If your earnings fluctuate across the year, when you can be sent home 10 minutes before your shift starts, you may not even know whether at year’s end you have crossed the LEL line and built your pension. If you strive to come off JSA, as we would wish, by patching together mini-jobs, which may be all that is available and with all the effort, travel costs and risk that that requires, you may get punished for it by losing the state pension that you would have got by simply staying on JSA. That is perverse. We are punishing people for doing what is right—those who are taking risks to do what is right—and public policy which does that must be wrong.
A woman may be cleaning offices early in the morning and late at night, as well as other offices late in the day, and doing domestic cleaning, travelling for hours by bus and building her working week. She may be working at a department store late on a Thursday evening and all day Saturday, alongside working in a laundrette during the week. A man may be doing three hours each weekday in a sandwich shop alongside some delivery work or part-time security work in Tesco. Multiple jobs are hard work.
Steve Webb in the other place was puzzled as to why such workers do not find jobs with longer hours. Disappointingly, he cannot have read the research. Students and pensioners may want those limited hours, but nearly half the workers in the MASS1 survey wanted longer hours and could not get them, sometimes because, I am afraid, employers want to dodge paying NI. Such workers need a second or even a third mini-job to make ends meet. They work 30 or 40 hours a week, fractured between several jobs. They may earn £11,000 or £12,000 a year and they may pay tax. We are quite happy to amalgamate their earnings for tax, through which they contribute to other people’s pensions, but we refuse to allow them to do it for NI, which would build their own state pension. This is so wrong.

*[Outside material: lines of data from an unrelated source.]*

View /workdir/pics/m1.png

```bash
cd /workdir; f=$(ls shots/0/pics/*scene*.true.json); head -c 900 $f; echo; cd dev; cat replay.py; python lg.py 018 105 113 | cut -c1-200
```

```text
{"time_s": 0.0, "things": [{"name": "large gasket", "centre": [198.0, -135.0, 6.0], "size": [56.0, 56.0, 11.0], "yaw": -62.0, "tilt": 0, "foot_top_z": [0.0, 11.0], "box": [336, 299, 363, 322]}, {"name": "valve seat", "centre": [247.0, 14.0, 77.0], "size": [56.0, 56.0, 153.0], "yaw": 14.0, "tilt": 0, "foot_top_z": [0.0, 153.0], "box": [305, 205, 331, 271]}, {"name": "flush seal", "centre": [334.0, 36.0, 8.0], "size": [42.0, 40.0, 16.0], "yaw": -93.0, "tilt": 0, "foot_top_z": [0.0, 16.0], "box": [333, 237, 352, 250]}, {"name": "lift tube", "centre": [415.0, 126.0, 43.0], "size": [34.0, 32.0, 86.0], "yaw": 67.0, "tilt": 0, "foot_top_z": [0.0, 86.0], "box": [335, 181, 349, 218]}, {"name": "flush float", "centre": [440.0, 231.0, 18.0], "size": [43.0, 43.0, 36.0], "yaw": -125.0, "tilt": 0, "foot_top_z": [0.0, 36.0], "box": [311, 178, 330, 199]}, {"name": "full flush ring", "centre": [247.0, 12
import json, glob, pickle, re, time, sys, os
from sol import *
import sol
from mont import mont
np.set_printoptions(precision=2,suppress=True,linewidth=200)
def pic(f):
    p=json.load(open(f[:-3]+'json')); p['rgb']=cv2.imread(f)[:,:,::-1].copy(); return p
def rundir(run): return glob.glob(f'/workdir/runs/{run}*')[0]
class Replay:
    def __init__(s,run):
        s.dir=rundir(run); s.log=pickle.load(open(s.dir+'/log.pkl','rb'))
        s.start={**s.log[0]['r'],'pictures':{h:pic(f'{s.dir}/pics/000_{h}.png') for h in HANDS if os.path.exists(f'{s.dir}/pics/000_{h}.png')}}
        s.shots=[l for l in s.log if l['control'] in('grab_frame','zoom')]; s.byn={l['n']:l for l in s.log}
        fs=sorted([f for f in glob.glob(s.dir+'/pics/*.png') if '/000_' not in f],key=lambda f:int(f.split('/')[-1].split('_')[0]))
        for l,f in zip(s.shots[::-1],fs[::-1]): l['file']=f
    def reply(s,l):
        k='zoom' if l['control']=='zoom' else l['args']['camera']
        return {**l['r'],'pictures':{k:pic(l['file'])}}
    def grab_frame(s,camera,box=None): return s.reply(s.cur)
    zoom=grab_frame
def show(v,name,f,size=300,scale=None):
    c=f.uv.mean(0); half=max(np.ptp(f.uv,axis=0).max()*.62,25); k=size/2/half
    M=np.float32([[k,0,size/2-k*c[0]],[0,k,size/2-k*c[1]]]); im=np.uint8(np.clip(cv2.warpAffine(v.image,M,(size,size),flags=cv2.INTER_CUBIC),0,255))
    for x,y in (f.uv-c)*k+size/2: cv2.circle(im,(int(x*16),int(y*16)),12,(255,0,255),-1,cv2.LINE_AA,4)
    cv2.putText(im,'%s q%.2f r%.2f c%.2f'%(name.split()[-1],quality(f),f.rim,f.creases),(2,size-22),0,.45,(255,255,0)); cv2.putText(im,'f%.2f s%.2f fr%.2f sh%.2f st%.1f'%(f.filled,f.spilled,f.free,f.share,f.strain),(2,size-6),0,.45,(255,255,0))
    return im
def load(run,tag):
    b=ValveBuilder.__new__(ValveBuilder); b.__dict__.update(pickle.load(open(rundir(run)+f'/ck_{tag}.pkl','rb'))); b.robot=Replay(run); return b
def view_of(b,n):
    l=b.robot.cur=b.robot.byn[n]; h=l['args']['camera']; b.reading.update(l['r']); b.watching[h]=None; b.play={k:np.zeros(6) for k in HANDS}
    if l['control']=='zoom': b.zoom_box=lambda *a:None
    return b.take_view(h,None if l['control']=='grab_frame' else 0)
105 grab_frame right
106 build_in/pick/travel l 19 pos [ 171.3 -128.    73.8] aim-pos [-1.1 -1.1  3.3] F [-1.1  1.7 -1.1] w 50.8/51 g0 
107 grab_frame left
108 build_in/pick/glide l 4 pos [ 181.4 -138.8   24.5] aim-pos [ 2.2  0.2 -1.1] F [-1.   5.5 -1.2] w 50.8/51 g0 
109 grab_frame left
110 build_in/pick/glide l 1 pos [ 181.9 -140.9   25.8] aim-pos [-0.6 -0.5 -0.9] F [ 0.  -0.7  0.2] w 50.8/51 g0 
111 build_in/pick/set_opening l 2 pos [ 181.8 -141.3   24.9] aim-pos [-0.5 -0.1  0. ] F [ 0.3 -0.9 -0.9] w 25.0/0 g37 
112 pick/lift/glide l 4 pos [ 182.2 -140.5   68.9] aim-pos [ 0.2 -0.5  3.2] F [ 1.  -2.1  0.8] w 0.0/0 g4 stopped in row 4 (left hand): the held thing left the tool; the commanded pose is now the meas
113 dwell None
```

We do not know precisely how many people are in this situation but my own best estimate—and it is only that—is that the figure is some 250,000 and growing. The obstacles over the decade in which we have been arguing this have basically been two. First, it is fiddly getting fractions of employers’ contributions from different companies. Secondly, there is an assumption, which I know the Minister does not share and which I am sure his right honourable friend does not share, that those with a couple of part-time jobs are mostly older women who can rely on their husbands and work for pin money; for them, the situation is short term and they do not matter. Well, they do. The changing world of work has made this a real issue.
Real-time information allows HMRC to track them—that is now straightforward. The new state pension—and I am so pleased about this—brings 4 million self-employed people into national insurance without an employer’s contribution, so that is not necessary. In addition, there are in any case millions of unemployed people on benefits or earning above the LEL of £5,700 but below the point at which they pay NI at £7,500 and who are credited into NI for free, yet because someone is earning £12,000 from three £4,000 jobs, they are outlawed and get nothing. We should be supporting their work effort and applauding their effort to patch together a wage under difficult circumstances, not undermining it.
Neither is this some short-lived rite of passage. What little survey material we have suggests that 40% of people in zero-hour contracts have been with the same employer for five years or more and 20% for 10 years or more, to the detriment perhaps of their future state pension. We know, for example, that many low-paid people cycle between employment, self-employment and no employment, but we do not fail to support the self-employed because their self-employment may last only a few years and theoretically there is time to build a full NI record. These non-standard work patterns are not some temporary phenomena but a fundamental shift in the nature of employment where demand for labour and services will ebb and flow by the hour, the day, the week, the season. With a Pensions Bill before us, we could do something about it and bring the state pension into line with this new working world.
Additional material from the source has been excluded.